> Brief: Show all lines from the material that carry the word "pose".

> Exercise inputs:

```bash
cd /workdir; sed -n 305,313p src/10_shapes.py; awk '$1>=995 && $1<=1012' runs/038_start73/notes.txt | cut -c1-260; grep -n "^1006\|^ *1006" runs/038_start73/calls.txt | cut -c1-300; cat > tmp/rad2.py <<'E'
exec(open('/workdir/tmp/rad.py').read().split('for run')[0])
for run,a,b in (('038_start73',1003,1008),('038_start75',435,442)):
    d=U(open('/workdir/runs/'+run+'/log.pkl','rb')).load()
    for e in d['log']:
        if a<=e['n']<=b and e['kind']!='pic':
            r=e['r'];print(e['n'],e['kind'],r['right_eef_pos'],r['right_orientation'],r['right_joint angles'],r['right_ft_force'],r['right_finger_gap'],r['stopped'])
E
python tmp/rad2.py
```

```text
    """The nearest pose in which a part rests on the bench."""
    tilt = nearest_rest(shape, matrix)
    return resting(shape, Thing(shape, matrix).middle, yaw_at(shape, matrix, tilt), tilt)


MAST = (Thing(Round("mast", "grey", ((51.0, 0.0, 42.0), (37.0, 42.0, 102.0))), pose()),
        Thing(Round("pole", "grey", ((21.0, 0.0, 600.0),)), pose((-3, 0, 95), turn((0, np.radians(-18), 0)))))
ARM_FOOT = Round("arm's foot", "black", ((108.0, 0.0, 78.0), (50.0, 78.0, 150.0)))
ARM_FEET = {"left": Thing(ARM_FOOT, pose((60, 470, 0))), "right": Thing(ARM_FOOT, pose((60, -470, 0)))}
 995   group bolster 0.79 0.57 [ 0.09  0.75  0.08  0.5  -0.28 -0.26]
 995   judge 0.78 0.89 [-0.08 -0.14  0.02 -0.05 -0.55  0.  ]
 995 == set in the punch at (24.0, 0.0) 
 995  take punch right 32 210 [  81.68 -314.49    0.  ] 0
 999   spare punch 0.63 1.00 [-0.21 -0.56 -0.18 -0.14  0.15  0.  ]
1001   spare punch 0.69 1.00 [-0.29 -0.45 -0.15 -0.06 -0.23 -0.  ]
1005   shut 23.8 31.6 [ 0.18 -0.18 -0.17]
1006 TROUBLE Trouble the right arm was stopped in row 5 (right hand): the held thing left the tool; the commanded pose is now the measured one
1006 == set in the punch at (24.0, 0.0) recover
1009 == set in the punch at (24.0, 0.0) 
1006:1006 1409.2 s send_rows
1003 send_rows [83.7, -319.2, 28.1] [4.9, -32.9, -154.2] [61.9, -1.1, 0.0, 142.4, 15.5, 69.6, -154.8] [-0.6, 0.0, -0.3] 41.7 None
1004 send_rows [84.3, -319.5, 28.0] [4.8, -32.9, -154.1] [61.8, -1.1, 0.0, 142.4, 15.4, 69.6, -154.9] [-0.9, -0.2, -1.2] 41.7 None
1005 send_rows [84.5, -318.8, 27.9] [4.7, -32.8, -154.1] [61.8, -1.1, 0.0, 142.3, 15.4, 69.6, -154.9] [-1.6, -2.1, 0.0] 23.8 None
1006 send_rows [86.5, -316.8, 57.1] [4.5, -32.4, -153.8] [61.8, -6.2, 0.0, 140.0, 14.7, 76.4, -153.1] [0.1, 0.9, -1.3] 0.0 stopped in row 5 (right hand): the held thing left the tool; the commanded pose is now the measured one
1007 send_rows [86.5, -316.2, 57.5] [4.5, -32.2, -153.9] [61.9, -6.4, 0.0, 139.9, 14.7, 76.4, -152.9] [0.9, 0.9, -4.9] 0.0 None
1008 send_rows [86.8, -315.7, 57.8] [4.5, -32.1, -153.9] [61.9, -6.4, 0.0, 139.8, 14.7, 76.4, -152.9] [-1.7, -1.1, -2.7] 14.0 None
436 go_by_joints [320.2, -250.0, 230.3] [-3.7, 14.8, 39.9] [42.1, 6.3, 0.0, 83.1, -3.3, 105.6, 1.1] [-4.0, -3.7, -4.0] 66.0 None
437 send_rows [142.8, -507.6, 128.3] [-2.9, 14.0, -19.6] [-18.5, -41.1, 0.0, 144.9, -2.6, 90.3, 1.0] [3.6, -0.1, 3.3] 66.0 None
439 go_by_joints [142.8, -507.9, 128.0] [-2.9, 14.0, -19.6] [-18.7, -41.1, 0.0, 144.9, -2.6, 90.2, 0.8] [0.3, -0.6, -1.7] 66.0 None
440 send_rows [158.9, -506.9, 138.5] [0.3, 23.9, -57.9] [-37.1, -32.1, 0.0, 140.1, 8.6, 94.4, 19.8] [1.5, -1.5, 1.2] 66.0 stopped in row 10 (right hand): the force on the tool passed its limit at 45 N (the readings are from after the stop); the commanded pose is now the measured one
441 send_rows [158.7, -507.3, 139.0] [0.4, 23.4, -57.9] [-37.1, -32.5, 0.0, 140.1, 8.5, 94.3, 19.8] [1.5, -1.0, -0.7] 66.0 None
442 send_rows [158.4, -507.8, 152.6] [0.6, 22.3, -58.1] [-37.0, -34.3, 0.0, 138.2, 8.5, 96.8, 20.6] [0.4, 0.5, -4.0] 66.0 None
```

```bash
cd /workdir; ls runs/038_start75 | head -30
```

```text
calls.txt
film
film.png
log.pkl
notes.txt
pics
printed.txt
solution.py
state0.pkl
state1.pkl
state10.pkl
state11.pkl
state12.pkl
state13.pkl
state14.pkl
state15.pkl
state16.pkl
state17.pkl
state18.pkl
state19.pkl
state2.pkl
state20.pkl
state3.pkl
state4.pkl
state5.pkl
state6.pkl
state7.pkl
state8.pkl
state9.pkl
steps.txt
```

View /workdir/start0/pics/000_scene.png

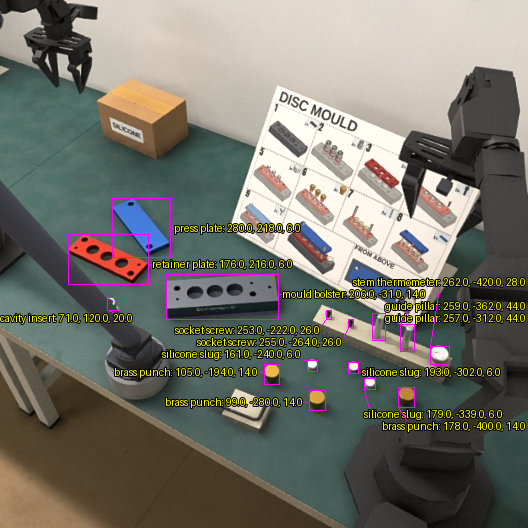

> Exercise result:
    """The nearest pose in which a part rests on the bench."""
MAST = (Thing(Round("mast", "grey", ((51.0, 0.0, 42.0), (37.0, 42.0, 102.0))), pose()),
        Thing(Round("pole", "grey", ((21.0, 0.0, 600.0),)), pose((-3, 0, 95), turn((0, np.radians(-18), 0)))))
ARM_FEET = {"left": Thing(ARM_FOOT, pose((60, 470, 0))), "right": Thing(ARM_FOOT, pose((60, -470, 0)))}
1006 TROUBLE Trouble the right arm was stopped in row 5 (right hand): the held thing left the tool; the commanded pose is now the measured one
1006 send_rows [86.5, -316.8, 57.1] [4.5, -32.4, -153.8] [61.8, -6.2, 0.0, 140.0, 14.7, 76.4, -153.1] [0.1, 0.9, -1.3] 0.0 stopped in row 5 (right hand): the held thing left the tool; the commanded pose is now the measured one
440 send_rows [158.9, -506.9, 138.5] [0.3, 23.9, -57.9] [-37.1, -32.1, 0.0, 140.1, 8.6, 94.4, 19.8] [1.5, -1.5, 1.2] 66.0 stopped in row 10 (right hand): the force on the tool passed its limit at 45 N (the readings are from after the stop); the commanded pose is now the measured one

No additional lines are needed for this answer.